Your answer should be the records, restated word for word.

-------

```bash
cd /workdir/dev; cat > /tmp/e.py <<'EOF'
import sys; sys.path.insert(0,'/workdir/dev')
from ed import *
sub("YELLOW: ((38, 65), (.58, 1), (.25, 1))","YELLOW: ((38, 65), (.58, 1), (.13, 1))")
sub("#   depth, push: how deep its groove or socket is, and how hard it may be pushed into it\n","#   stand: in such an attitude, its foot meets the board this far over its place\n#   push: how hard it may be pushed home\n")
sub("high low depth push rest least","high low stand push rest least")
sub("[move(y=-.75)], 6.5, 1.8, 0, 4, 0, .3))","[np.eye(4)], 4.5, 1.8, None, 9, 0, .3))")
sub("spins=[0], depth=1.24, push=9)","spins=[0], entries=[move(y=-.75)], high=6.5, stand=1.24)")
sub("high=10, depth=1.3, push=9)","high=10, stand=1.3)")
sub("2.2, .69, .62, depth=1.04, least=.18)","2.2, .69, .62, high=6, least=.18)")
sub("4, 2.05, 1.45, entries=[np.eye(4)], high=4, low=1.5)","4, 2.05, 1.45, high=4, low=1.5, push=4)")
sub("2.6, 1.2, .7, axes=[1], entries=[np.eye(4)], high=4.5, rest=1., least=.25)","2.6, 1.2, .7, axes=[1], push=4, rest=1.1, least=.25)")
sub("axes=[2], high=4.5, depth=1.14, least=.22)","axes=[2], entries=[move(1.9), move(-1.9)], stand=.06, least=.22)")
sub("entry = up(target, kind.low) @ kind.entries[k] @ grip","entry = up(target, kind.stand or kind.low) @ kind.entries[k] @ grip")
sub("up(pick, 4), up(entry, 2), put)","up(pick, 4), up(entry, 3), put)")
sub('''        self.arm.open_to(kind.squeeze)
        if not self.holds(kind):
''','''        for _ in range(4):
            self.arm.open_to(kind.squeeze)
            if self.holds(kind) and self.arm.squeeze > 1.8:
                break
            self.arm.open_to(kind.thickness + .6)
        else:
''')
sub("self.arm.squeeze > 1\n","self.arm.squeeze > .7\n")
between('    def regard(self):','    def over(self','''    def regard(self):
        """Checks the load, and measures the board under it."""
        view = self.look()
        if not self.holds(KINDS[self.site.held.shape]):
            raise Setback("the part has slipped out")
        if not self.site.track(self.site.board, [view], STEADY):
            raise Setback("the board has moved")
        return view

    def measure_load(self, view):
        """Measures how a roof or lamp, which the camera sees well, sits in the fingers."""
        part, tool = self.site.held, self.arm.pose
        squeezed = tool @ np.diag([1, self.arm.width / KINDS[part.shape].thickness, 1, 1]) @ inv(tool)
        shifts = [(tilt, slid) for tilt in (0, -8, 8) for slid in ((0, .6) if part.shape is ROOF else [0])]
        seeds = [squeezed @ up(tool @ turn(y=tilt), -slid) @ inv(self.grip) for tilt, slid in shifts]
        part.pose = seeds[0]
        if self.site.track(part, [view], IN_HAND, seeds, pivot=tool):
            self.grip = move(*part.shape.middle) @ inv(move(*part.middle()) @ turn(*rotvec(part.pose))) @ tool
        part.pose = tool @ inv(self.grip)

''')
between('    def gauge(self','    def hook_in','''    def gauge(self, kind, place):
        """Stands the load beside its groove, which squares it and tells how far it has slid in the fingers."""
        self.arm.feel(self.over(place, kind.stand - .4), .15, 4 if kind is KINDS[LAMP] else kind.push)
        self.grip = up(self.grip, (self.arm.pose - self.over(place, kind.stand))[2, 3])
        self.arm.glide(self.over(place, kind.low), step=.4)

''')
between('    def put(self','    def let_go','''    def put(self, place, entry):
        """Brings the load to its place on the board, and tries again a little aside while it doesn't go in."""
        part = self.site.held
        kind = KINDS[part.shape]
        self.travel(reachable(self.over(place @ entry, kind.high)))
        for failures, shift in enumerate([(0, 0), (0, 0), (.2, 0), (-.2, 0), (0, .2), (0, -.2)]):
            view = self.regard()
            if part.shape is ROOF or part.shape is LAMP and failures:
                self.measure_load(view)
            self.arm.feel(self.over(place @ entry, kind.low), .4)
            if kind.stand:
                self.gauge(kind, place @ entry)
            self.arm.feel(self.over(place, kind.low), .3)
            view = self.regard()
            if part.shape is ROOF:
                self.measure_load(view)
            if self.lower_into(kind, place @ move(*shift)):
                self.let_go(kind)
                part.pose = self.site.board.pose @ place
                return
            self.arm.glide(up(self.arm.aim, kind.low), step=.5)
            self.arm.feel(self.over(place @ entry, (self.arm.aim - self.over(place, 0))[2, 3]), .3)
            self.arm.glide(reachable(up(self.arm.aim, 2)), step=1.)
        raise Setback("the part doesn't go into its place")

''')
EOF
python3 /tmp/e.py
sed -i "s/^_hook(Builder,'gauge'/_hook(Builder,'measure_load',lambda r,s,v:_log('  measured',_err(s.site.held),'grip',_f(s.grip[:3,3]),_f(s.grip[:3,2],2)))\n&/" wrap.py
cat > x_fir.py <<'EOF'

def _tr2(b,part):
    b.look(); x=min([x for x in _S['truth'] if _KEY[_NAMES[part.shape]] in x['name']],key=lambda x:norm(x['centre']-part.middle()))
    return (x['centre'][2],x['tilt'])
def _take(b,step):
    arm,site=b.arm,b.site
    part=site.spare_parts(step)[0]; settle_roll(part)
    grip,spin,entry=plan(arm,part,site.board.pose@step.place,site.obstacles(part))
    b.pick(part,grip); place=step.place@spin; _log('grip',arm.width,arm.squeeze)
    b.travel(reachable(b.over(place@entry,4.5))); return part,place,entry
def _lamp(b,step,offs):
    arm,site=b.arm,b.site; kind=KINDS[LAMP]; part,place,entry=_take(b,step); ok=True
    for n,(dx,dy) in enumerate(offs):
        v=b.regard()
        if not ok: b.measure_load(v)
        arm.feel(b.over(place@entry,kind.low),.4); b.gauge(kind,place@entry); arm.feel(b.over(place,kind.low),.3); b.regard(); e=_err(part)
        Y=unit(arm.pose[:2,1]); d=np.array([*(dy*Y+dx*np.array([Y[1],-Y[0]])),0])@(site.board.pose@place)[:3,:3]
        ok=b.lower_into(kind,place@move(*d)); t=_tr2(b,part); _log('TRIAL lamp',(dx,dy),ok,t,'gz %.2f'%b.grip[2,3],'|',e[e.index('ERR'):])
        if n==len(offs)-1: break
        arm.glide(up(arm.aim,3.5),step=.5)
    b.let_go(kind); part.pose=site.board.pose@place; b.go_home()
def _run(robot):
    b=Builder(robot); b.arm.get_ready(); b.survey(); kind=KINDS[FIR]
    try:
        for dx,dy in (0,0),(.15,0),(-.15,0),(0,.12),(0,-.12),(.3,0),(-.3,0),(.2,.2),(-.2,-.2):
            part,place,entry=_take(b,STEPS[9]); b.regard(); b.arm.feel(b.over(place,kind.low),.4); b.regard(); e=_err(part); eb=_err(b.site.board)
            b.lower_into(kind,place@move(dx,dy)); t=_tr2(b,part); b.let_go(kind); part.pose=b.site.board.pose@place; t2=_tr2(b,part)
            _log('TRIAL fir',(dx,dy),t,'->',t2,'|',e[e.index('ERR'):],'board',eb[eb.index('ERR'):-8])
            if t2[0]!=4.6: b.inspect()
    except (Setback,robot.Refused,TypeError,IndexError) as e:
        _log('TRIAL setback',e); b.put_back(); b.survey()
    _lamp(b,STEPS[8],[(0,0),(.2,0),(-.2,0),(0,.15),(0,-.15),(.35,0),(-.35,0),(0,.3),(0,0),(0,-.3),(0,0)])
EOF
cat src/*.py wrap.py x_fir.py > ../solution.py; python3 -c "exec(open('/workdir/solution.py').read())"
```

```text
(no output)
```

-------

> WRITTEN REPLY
```bash
cd /workdir/dev; cat > /tmp/e.py <<'EOF'
import sys; sys.path.insert(0,'/workdir/dev')
from ed import *
sub("YELLOW: ((38, 65), (.58, 1), (.25, 1))","YELLOW: ((38, 65), (.58, 1), (.13, 1))")
sub("#   depth, push: how deep its groove or socket is, and how hard it may be pushed into it\n","#   stand: in such an attitude, its foot meets the board this far over its place\n#   push: how hard it may be pushed home\n")
sub("high low depth push rest least","high low stand push rest least")
sub("[move(y=-.75)], 6.5, 1.8, 0, 4, 0, .3))","[np.eye(4)], 4.5, 1.8, None, 9, 0, .3))")
sub("spins=[0], depth=1.24, push=9)","spins=[0], entries=[move(y=-.75)], high=6.5, stand=1.24)")
sub("high=10, depth=1.3, push=9)","high=10, stand=1.3)")
sub("2.2, .69, .62, depth=1.04, least=.18)","2.2, .69, .62, high=6, least=.18)")
sub("4, 2.05, 1.45, entries=[np.eye(4)], high=4, low=1.5)","4, 2.05, 1.45, high=4, low=1.5, push=4)")
sub("2.6, 1.2, .7, axes=[1], entries=[np.eye(4)], high=4.5, rest=1., least=.25)","2.6, 1.2, .7, axes=[1], push=4, rest=1.1, least=.25)")
sub("axes=[2], high=4.5, depth=1.14, least=.22)","axes=[2], entries=[move(1.9), move(-1.9)], stand=.06, least=.22)")
sub("entry = up(target, kind.low) @ kind.entries[k] @ grip","entry = up(target, kind.stand or kind.low) @ kind.entries[k] @ grip")
sub("up(pick, 4), up(entry, 2), put)","up(pick, 4), up(entry, 3), put)")
sub('''        self.arm.open_to(kind.squeeze)
        if not self.holds(kind):
''','''        for _ in range(4):
            self.arm.open_to(kind.squeeze)
            if self.holds(kind) and self.arm.squeeze > 1.8:
                break
            self.arm.open_to(kind.thickness + .6)
        else:
''')
sub("self.arm.squeeze > 1\n","self.arm.squeeze > .7\n")
between('    def regard(self):','    def over(self','''    def regard(self):
        """Checks the load, and measures the board under it."""
        view = self.look()
        if not self.holds(KINDS[self.site.held.shape]):
            raise Setback("the part has slipped out")
        if not self.site.track(self.site.board, [view], STEADY):
            raise Setback("the board has moved")
        return view

    def measure_load(self, view):
        """Measures how a roof or lamp, which the camera sees well, sits in the fingers."""
        part, tool = self.site.held, self.arm.pose
        squeezed = tool @ np.diag([1, self.arm.width / KINDS[part.shape].thickness, 1, 1]) @ inv(tool)
        shifts = [(tilt, slid) for tilt in (0, -8, 8) for slid in ((0, .6) if part.shape is ROOF else [0])]
        seeds = [squeezed @ up(tool @ turn(y=tilt), -slid) @ inv(self.grip) for tilt, slid in shifts]
        part.pose = seeds[0]
        if self.site.track(part, [view], IN_HAND, seeds, pivot=tool):
            self.grip = move(*part.shape.middle) @ inv(move(*part.middle()) @ turn(*rotvec(part.pose))) @ tool
        part.pose = tool @ inv(self.grip)

''')
between('    def gauge(self','    def hook_in','''    def gauge(self, kind, place):
        """Stands the load beside its groove, which squares it and tells how far it has slid in the fingers."""
        self.arm.feel(self.over(place, kind.stand - .4), .15, 4 if kind is KINDS[LAMP] else kind.push)
        self.grip = up(self.grip, (self.arm.pose - self.over(place, kind.stand))[2, 3])
        self.arm.glide(self.over(place, kind.low), step=.4)

''')
between('    def put(self','    def let_go','''    def put(self, place, entry):
        """Brings the load to its place on the board, and tries again a little aside while it doesn't go in."""
        part = self.site.held
        kind = KINDS[part.shape]
        self.travel(reachable(self.over(place @ entry, kind.high)))
        for failures, shift in enumerate([(0, 0), (0, 0), (.2, 0), (-.2, 0), (0, .2), (0, -.2)]):
            view = self.regard()
            if part.shape is ROOF or part.shape is LAMP and failures:
                self.measure_load(view)
            self.arm.feel(self.over(place @ entry, kind.low), .4)
            if kind.stand:
                self.gauge(kind, place @ entry)
            self.arm.feel(self.over(place, kind.low), .3)
            view = self.regard()
            if part.shape is ROOF:
                self.measure_load(view)
            if self.lower_into(kind, place @ move(*shift)):
                self.let_go(kind)
                part.pose = self.site.board.pose @ place
                return
            self.arm.glide(up(self.arm.aim, kind.low), step=.5)
            self.arm.feel(self.over(place @ entry, (self.arm.aim - self.over(place, 0))[2, 3]), .3)
            self.arm.glide(reachable(up(self.arm.aim, 2)), step=1.)
        raise Setback("the part doesn't go into its place")

''')
EOF
python3 /tmp/e.py
sed -i "s/^_hook(Builder,'gauge'/_hook(Builder,'measure_load',lambda r,s,v:_log('  measured',_err(s.site.held),'grip',_f(s.grip[:3,3]),_f(s.grip[:3,2],2)))\n&/" wrap.py
cat > x_fir.py <<'EOF'

def _tr2(b,part):
    b.look(); x=min([x for x in _S['truth'] if _KEY[_NAMES[part.shape]] in x['name']],key=lambda x:norm(x['centre']-part.middle()))
    return (x['centre'][2],x['tilt'])
def _take(b,step):
    arm,site=b.arm,b.site
    part=site.spare_parts(step)[0]; settle_roll(part)
    grip,spin,entry=plan(arm,part,site.board.pose@step.place,site.obstacles(part))
    b.pick(part,grip); place=step.place@spin; _log('grip',arm.width,arm.squeeze)
    b.travel(reachable(b.over(place@entry,4.5))); return part,place,entry
def _lamp(b,step,offs):
    arm,site=b.arm,b.site; kind=KINDS[LAMP]; part,place,entry=_take(b,step); ok=True
    for n,(dx,dy) in enumerate(offs):
        v=b.regard()
        if not ok: b.measure_load(v)
        arm.feel(b.over(place@entry,kind.low),.4); b.gauge(kind,place@entry); arm.feel(b.over(place,kind.low),.3); b.regard(); e=_err(part)
        Y=unit(arm.pose[:2,1]); d=np.array([*(dy*Y+dx*np.array([Y[1],-Y[0]])),0])@(site.board.pose@place)[:3,:3]
        ok=b.lower_into(kind,place@move(*d)); t=_tr2(b,part); _log('TRIAL lamp',(dx,dy),ok,t,'gz %.2f'%b.grip[2,3],'|',e[e.index('ERR'):])
        if n==len(offs)-1: break
        arm.glide(up(arm.aim,3.5),step=.5)
    b.let_go(kind); part.pose=site.board.pose@place; b.go_home()
def _run(robot):
    b=Builder(robot); b.arm.get_ready(); b.survey(); kind=KINDS[FIR]
    try:
        for dx,dy in (0,0),(.15,0),(-.15,0),(0,.12),(0,-.12),(.3,0),(-.3,0),(.2,.2),(-.2,-.2):
            part,place,entry=_take(b,STEPS[9]); b.regard(); b.arm.feel(b.over(place,kind.low),.4); b.regard(); e=_err(part); eb=_err(b.site.board)
            b.lower_into(kind,place@move(dx,dy)); t=_tr2(b,part); b.let_go(kind); part.pose=b.site.board.pose@place; t2=_tr2(b,part)
            _log('TRIAL fir',(dx,dy),t,'->',t2,'|',e[e.index('ERR'):],'board',eb[eb.index('ERR'):-8])
            if t2[0]!=4.6: b.inspect()
    except (Setback,robot.Refused,TypeError,IndexError) as e:
        _log('TRIAL setback',e); b.put_back(); b.survey()
    _lamp(b,STEPS[8],[(0,0),(.2,0),(-.2,0),(0,.15),(0,-.15),(.35,0),(-.35,0),(0,.3),(0,0),(0,-.3),(0,0)])
EOF
cat src/*.py wrap.py x_fir.py > ../solution.py; python3 -c "exec(open('/workdir/solution.py').read())"
```

```text
(no output)
```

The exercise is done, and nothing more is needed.